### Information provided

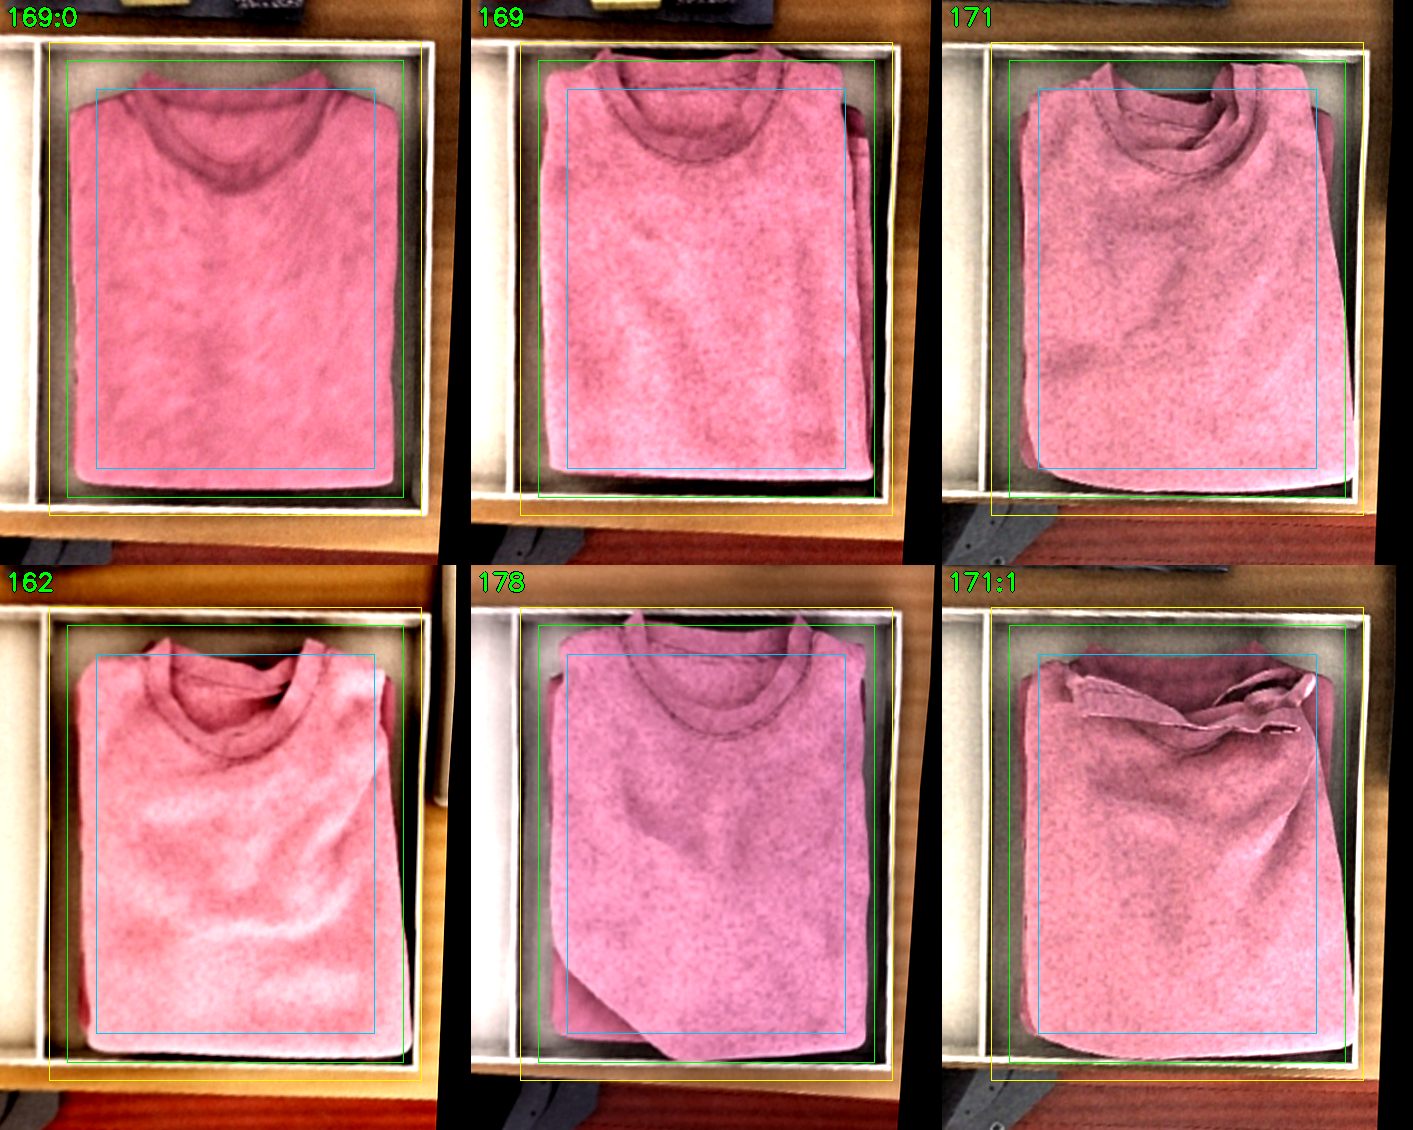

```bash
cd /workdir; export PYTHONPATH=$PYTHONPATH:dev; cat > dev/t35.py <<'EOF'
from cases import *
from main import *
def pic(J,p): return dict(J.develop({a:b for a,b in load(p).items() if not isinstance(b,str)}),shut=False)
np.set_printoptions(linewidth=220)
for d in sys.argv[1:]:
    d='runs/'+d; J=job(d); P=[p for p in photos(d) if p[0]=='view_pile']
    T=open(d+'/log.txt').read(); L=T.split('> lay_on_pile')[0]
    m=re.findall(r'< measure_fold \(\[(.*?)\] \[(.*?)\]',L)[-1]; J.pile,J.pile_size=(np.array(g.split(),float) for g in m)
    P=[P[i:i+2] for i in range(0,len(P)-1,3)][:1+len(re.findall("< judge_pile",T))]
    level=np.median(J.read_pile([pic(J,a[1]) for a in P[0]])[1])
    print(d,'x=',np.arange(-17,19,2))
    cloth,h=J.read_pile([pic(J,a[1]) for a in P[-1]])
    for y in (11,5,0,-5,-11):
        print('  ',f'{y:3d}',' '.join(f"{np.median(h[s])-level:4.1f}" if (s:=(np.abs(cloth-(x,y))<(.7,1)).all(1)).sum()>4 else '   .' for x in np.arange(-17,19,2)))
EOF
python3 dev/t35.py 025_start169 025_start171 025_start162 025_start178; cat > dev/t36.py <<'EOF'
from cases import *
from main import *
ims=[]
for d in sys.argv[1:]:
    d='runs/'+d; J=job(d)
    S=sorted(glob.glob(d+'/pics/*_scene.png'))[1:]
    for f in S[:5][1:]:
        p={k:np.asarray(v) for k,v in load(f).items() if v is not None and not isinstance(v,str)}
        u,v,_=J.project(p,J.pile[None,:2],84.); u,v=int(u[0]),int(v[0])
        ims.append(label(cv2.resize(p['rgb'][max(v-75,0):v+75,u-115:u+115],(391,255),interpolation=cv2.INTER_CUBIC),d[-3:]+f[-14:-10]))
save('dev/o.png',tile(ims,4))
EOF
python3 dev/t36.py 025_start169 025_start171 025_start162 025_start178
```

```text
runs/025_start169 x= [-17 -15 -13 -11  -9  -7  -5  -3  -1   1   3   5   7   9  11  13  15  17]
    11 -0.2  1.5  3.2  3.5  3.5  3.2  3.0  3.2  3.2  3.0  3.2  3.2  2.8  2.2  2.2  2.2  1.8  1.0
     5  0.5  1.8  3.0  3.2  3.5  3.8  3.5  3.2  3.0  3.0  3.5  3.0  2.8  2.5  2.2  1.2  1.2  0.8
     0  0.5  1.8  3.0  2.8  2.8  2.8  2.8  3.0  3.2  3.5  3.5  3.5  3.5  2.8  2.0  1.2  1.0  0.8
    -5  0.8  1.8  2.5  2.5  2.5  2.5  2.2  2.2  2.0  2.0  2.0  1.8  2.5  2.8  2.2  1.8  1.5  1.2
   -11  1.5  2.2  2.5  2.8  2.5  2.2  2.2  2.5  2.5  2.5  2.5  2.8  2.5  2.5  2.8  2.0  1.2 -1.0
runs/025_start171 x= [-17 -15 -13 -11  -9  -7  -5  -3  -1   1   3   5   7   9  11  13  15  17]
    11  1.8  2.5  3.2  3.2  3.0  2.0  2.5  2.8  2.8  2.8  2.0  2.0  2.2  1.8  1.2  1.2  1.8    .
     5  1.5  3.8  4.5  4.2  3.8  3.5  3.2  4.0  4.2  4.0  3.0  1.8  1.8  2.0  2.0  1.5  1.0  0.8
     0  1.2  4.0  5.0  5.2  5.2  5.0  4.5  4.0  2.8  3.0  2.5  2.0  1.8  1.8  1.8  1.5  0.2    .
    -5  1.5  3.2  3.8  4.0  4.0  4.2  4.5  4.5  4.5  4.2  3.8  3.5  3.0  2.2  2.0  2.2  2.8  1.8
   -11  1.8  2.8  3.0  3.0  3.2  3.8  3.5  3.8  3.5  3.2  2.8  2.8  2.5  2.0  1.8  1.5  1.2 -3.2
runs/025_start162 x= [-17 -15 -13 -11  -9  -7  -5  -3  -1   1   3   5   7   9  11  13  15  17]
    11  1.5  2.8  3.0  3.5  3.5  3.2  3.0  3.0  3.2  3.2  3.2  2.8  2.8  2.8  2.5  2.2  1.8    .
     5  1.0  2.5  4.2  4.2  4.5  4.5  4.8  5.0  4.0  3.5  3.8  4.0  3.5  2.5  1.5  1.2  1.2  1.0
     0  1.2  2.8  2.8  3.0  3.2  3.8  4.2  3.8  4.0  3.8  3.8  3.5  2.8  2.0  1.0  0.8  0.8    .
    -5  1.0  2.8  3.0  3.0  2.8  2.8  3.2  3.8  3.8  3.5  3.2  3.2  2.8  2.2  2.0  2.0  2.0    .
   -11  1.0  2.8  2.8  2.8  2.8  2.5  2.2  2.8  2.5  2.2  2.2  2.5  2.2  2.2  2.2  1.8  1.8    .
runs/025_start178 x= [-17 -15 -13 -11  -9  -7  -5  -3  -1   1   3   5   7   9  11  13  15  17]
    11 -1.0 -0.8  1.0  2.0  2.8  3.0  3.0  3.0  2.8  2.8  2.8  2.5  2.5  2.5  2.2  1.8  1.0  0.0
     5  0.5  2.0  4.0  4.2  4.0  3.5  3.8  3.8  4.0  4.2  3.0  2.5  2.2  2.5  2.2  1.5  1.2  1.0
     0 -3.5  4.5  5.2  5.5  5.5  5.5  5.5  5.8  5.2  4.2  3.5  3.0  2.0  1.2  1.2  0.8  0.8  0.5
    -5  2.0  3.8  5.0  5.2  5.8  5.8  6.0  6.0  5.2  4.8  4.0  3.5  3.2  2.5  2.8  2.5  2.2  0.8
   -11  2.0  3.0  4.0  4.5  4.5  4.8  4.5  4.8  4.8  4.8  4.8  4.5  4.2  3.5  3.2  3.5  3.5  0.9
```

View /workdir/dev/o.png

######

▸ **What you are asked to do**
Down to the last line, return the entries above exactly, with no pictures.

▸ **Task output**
```bash
cd /workdir; export PYTHONPATH=$PYTHONPATH:dev; cat > dev/t35.py <<'EOF'
from cases import *
from main import *
def pic(J,p): return dict(J.develop({a:b for a,b in load(p).items() if not isinstance(b,str)}),shut=False)
np.set_printoptions(linewidth=220)
for d in sys.argv[1:]:
    d='runs/'+d; J=job(d); P=[p for p in photos(d) if p[0]=='view_pile']
    T=open(d+'/log.txt').read(); L=T.split('> lay_on_pile')[0]
    m=re.findall(r'< measure_fold \(\[(.*?)\] \[(.*?)\]',L)[-1]; J.pile,J.pile_size=(np.array(g.split(),float) for g in m)
    P=[P[i:i+2] for i in range(0,len(P)-1,3)][:1+len(re.findall("< judge_pile",T))]
    level=np.median(J.read_pile([pic(J,a[1]) for a in P[0]])[1])
    print(d,'x=',np.arange(-17,19,2))
    cloth,h=J.read_pile([pic(J,a[1]) for a in P[-1]])
    for y in (11,5,0,-5,-11):
        print('  ',f'{y:3d}',' '.join(f"{np.median(h[s])-level:4.1f}" if (s:=(np.abs(cloth-(x,y))<(.7,1)).all(1)).sum()>4 else '   .' for x in np.arange(-17,19,2)))
EOF
python3 dev/t35.py 025_start169 025_start171 025_start162 025_start178; cat > dev/t36.py <<'EOF'
from cases import *
from main import *
ims=[]
for d in sys.argv[1:]:
    d='runs/'+d; J=job(d)
    S=sorted(glob.glob(d+'/pics/*_scene.png'))[1:]
    for f in S[:5][1:]:
        p={k:np.asarray(v) for k,v in load(f).items() if v is not None and not isinstance(v,str)}
        u,v,_=J.project(p,J.pile[None,:2],84.); u,v=int(u[0]),int(v[0])
        ims.append(label(cv2.resize(p['rgb'][max(v-75,0):v+75,u-115:u+115],(391,255),interpolation=cv2.INTER_CUBIC),d[-3:]+f[-14:-10]))
save('dev/o.png',tile(ims,4))
EOF
python3 dev/t36.py 025_start169 025_start171 025_start162 025_start178
```

```text
runs/025_start169 x= [-17 -15 -13 -11  -9  -7  -5  -3  -1   1   3   5   7   9  11  13  15  17]
    11 -0.2  1.5  3.2  3.5  3.5  3.2  3.0  3.2  3.2  3.0  3.2  3.2  2.8  2.2  2.2  2.2  1.8  1.0
     5  0.5  1.8  3.0  3.2  3.5  3.8  3.5  3.2  3.0  3.0  3.5  3.0  2.8  2.5  2.2  1.2  1.2  0.8
     0  0.5  1.8  3.0  2.8  2.8  2.8  2.8  3.0  3.2  3.5  3.5  3.5  3.5  2.8  2.0  1.2  1.0  0.8
    -5  0.8  1.8  2.5  2.5  2.5  2.5  2.2  2.2  2.0  2.0  2.0  1.8  2.5  2.8  2.2  1.8  1.5  1.2
   -11  1.5  2.2  2.5  2.8  2.5  2.2  2.2  2.5  2.5  2.5  2.5  2.8  2.5  2.5  2.8  2.0  1.2 -1.0
runs/025_start171 x= [-17 -15 -13 -11  -9  -7  -5  -3  -1   1   3   5   7   9  11  13  15  17]
    11  1.8  2.5  3.2  3.2  3.0  2.0  2.5  2.8  2.8  2.8  2.0  2.0  2.2  1.8  1.2  1.2  1.8    .
     5  1.5  3.8  4.5  4.2  3.8  3.5  3.2  4.0  4.2  4.0  3.0  1.8  1.8  2.0  2.0  1.5  1.0  0.8
     0  1.2  4.0  5.0  5.2  5.2  5.0  4.5  4.0  2.8  3.0  2.5  2.0  1.8  1.8  1.8  1.5  0.2    .
    -5  1.5  3.2  3.8  4.0  4.0  4.2  4.5  4.5  4.5  4.2  3.8  3.5  3.0  2.2  2.0  2.2  2.8  1.8
   -11  1.8  2.8  3.0  3.0  3.2  3.8  3.5  3.8  3.5  3.2  2.8  2.8  2.5  2.0  1.8  1.5  1.2 -3.2
runs/025_start162 x= [-17 -15 -13 -11  -9  -7  -5  -3  -1   1   3   5   7   9  11  13  15  17]
    11  1.5  2.8  3.0  3.5  3.5  3.2  3.0  3.0  3.2  3.2  3.2  2.8  2.8  2.8  2.5  2.2  1.8    .
     5  1.0  2.5  4.2  4.2  4.5  4.5  4.8  5.0  4.0  3.5  3.8  4.0  3.5  2.5  1.5  1.2  1.2  1.0
     0  1.2  2.8  2.8  3.0  3.2  3.8  4.2  3.8  4.0  3.8  3.8  3.5  2.8  2.0  1.0  0.8  0.8    .
    -5  1.0  2.8  3.0  3.0  2.8  2.8  3.2  3.8  3.8  3.5  3.2  3.2  2.8  2.2  2.0  2.0  2.0    .
   -11  1.0  2.8  2.8  2.8  2.8  2.5  2.2  2.8  2.5  2.2  2.2  2.5  2.2  2.2  2.2  1.8  1.8    .
runs/025_start178 x= [-17 -15 -13 -11  -9  -7  -5  -3  -1   1   3   5   7   9  11  13  15  17]
    11 -1.0 -0.8  1.0  2.0  2.8  3.0  3.0  3.0  2.8  2.8  2.8  2.5  2.5  2.5  2.2  1.8  1.0  0.0
     5  0.5  2.0  4.0  4.2  4.0  3.5  3.8  3.8  4.0  4.2  3.0  2.5  2.2  2.5  2.2  1.5  1.2  1.0
     0 -3.5  4.5  5.2  5.5  5.5  5.5  5.5  5.8  5.2  4.2  3.5  3.0  2.0  1.2  1.2  0.8  0.8  0.5
    -5  2.0  3.8  5.0  5.2  5.8  5.8  6.0  6.0  5.2  4.8  4.0  3.5  3.2  2.5  2.8  2.5  2.2  0.8
   -11  2.0  3.0  4.0  4.5  4.5  4.8  4.5  4.8  4.8  4.8  4.8  4.5  4.2  3.5  3.2  3.5  3.5  0.9
```

View /workdir/dev/o.png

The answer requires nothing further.